Anyway, magnesium has been shown to help with morning sickness, restless legs, leg cramps, insomnia, headaches, and more. It can help prevent constipation and even pre-term labor. It’s pretty important in pregnancy! Plus, I blend the magnesium with cocoa butter, shea butter, coconut oil, and apricot oil, which helps to prevent stretch marks when I rub it on my belly. I start out using only 1/2 tsp. or so at the beginning and I use more and more as pregnancy progresses — as much as I feel I “need” to. (I was coating my arms, legs, and belly with it in the final weeks of my fourth pregnancy, just to be able to sleep at night and not be sore.)
Pregnancy Tea/Gelatin/Liver Pills
These are all supplements I use “sometimes.” I do not do them daily. This is how I make the liver pills. I will probably do the pregnancy tea more often in the later part of pregnancy, especially the final 4 – 6 weeks. It contains nettles and red raspberry leaf, which help to nourish and tone the uterus for a healthy and easy delivery.
These aren’t so much for “detox” as to maintain health. When not pregnant, I use clay and very hot water. When pregnant, I use bath salts or baking soda and warm water. They help ease sore muscles and get over illness faster (along with plenty of rest). It’s not exactly a supplement, but it’s something I do pretty often.

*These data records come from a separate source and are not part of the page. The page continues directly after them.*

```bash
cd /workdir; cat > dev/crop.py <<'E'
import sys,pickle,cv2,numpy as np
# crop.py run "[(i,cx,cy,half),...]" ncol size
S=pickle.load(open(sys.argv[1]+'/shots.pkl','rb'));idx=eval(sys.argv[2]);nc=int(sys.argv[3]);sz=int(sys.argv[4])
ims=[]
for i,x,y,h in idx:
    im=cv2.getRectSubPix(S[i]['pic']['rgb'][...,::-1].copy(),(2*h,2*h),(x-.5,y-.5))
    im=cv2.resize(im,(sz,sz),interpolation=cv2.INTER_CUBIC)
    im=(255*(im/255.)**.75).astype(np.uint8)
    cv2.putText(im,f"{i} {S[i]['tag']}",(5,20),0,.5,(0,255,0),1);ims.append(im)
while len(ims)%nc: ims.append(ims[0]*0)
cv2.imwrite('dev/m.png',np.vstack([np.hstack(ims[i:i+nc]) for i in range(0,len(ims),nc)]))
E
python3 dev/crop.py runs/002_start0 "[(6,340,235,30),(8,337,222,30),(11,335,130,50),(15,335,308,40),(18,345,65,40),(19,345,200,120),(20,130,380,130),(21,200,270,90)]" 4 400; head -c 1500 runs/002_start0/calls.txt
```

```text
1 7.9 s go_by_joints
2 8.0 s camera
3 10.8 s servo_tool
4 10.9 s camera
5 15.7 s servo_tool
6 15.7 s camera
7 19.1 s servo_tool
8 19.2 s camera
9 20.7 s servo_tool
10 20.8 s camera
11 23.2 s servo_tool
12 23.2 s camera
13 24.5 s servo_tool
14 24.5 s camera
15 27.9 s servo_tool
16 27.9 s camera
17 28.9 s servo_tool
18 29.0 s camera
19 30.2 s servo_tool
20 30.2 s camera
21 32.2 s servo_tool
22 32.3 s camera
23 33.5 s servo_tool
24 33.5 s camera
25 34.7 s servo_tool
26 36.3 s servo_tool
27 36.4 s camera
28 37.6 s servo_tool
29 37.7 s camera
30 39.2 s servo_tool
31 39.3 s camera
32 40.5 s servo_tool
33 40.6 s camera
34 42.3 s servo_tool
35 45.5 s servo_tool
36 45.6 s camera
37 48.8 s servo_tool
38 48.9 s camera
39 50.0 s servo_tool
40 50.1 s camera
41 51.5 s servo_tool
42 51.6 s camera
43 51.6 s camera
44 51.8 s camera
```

Midwives’ Appointments for Professional Care
I don’t do a lot of appointments, but I do do some. And at each, I:
- Weigh myself
- Measure fundal height
- Listen to baby’s heartbeat with fetoscope (starting at 18 weeks)
- Feel for baby’s position
- Test urine for protein/sugar
- Check for any swelling in legs
- Check blood pressure
These are non-invasive tests that could give clues that maybe, further intervention is needed. I am comfortable with that, at this time. I also spend time talking through my pregnancy experiences and birth hopes, so that my birthing team is on the same page I am.
I take pregnancy health very seriously. Eating well and taking key supplements to maintain health is very important to me, and will continue to be after my baby is born and I am healing and my baby is exclusively breastfeeding. I monitor any unusual symptoms — even ones that are “normal” like constipation — for clues on what else I may need to be doing to maintain optimal health.
Also, I try to get some exercise — usually stretching and walking. I notice I feel better in general when I do. It’s important to me to maximize my “healthy living” for an optimal pregnancy outcome.
Can a “perfect” diet and natural-living plan guarantee a positive outcome? Of course not. But neither can all the testing and intervention in the world. Nothing can guarantee a positive outcome. I choose to go with natural, until/unless there is a reason to do more.
How do you stay healthy during pregnancy?